Les responsables antitrust ne font que se réchauffer. La question reste ouverte de savoir si leurs activités seront une aubaine pour le droit des personnes à la vie privée ou permettront aux entreprises de contourner les règles européennes en matière de protection des données.

Déjà, l’agence française cherche à savoir si les nouvelles normes de confidentialité d’Apple, qui restreignent la capacité des groupes extérieurs à collecter les données des utilisateurs d’iPhone, enfreignent les règles de concurrence du pays. Le chien de garde du Royaume-Uni – qui vient de signer un accord de coopération avec son homologue de la protection des données pour partager des données sur des cas potentiels – enquête sur la décision similaire de Google de limiter la manière dont les autres peuvent accéder aux informations numériques des gens. Les deux sociétés nient les actes répréhensibles.

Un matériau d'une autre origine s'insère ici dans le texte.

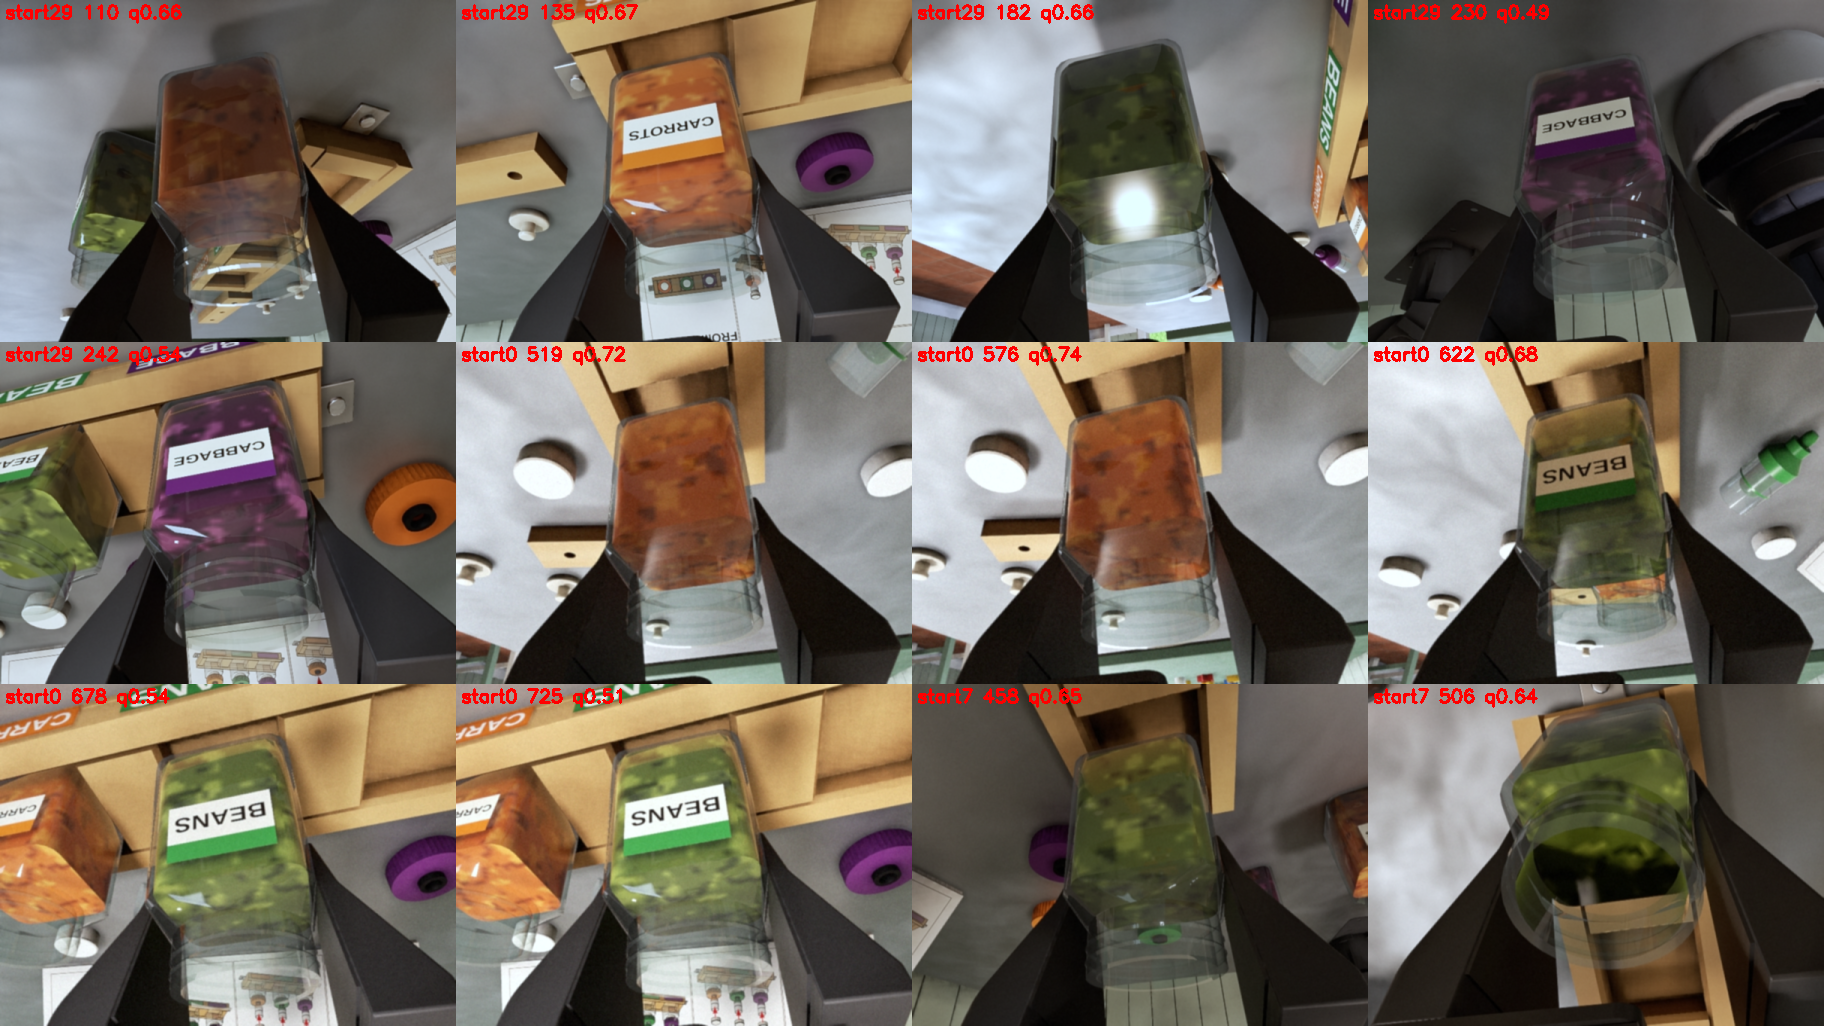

L’Australie, qui envisage une action en justice pour bloquer l’accord de Google sur FitBit, a également exprimé ses préoccupations concernant l’utilisation des données par Big Tech. Rod Sims, le responsable de l’application des lois antitrust du pays, a affirmé que le géant de la recherche avait induit les internautes en erreur lorsqu’il collectait leurs données de localisation via des smartphones, tout en affirmant que la domination de Google sur l’industrie de la publicité en ligne, ou adtech, lui avait donné un accès inégalé aux informations numériques des gens d’une manière qui peut nuire à la concurrence.

“Les données sont essentielles”, a déclaré Sims à POLITICO, ajoutant que son agence n’avait pas décidé de la meilleure façon de procéder à ses enquêtes axées sur les données. “Google a exploité ses données et ses acquisitions pour dominer la technologie publicitaire. Il est clair qu’il a exploité son accès aux données.”